Saturday, December 26, 2009

Little Boxes

I think the concept of Boxing Day has morphed a little over the centuries.

You see, the name of this public holiday (yes, in Commonwealth countries... apologies to my American readers....) derives from the English aristocratic tradition of giving seasonal gifts, on the day after Christmas, to less wealthy people and social inferiors. If I was a wealthy type, I would expect visits today from my tradespeople and servants to collect boxes of goods in exchange for excellent service in the year to come.

Indulge me in a Bogan interpretation for a moment. Is this in ANY way linked to my annual Boxing Day tradition of taking loads of crap to the Vinnies bin? Like today, we packed up Brad's polyester microfibre double-breasted black suit (circa 1993 in a lovely undertaker-style) and took it to the Vinnie's bin at Izzy shops. Actually, there was an inebriated, scruffy looking chap using the bin as a comfort stop and the thought did cross my mind to offer him the suit on the spot. Didn't though because I doubt he'd have a job interview or funeral to attend in the next little while, but that could just be me being judgemental.

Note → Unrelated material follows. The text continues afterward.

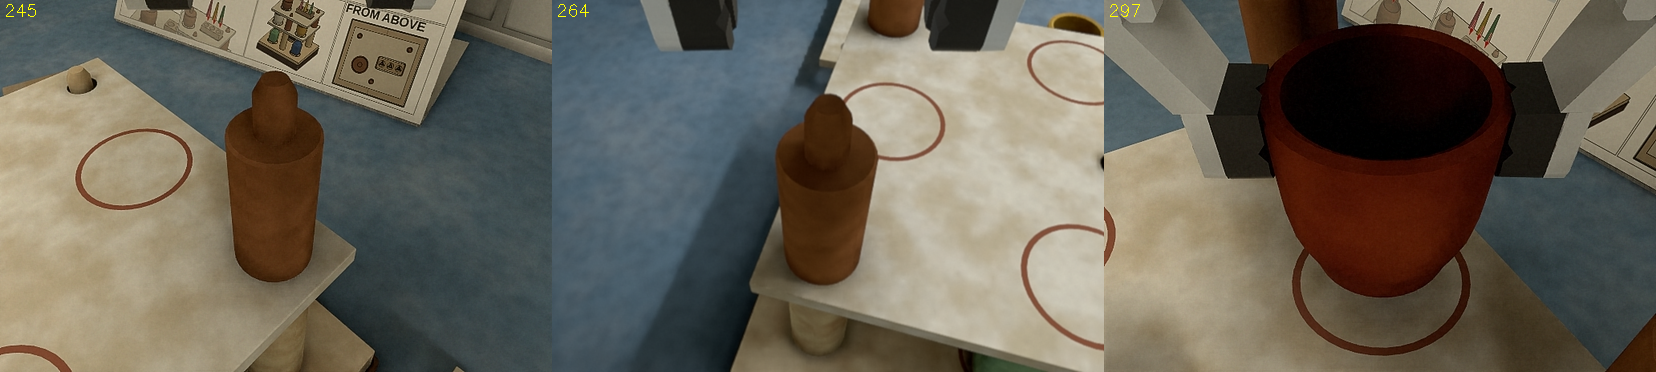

How strange would it be to have tradespeople and 'servants' turn up on your doorstep on Boxing Day to collect boxed gifts? No different to the stream of friends and family turning up to do the same I guess, and at least the servants aren't going to scoff all the cheese and wine like locusts. Perhaps I should leave a gift out for the garbo tonight. Maybe a box of baked goods for the guy who comes to spray the house for spiders, pests and the like. He'd probably like a boxed gift. The Australia Post parcel guy has become a regular... I wonder what he'd like? Fruit cake and a stubbie like Santa? A new pair of sneakers and a puzzle book? Perhaps I should leave little boxes (made of 'ticky-tacky') with tags all neatly lined up (looking 'just the same') for my equivalent of tradespeople and servants.

Nowadays, rather than giving crap away on Boxing Day we seem to be buying more of it.
I was at the Boxing Day sales this morning at the Hippodome. Nice and early in order to undertake some research. Whilst my data possibly isn't a totally valid sample, I didn't find ANYONE who was queueing for ages in Target in order to buy gifts to box for their servants. More like a bunch of salad-dodging Bogans staggering around with armfuls of multi-pack Tontine pillows, half price Chrissy deco's and waaaaaaay too many packets of chocolate-covered almonds ("ahhhh, excuse me... a word of advice... unless you're planning to box up those chockies for your servants today then your arse and thighs could do with a trip to the fruit & veg section...just sayin'...")  You can hardly blame people though for succumbing to the temptation of the Boxing Day sales. I myself even got a new pair of bamboo undies (mmm... absorbent...), some shorts that promise to shape my body (and that just can't be a bad thing in summer, right?) and two-for-twenty-bucks boxes of Lindor Balls.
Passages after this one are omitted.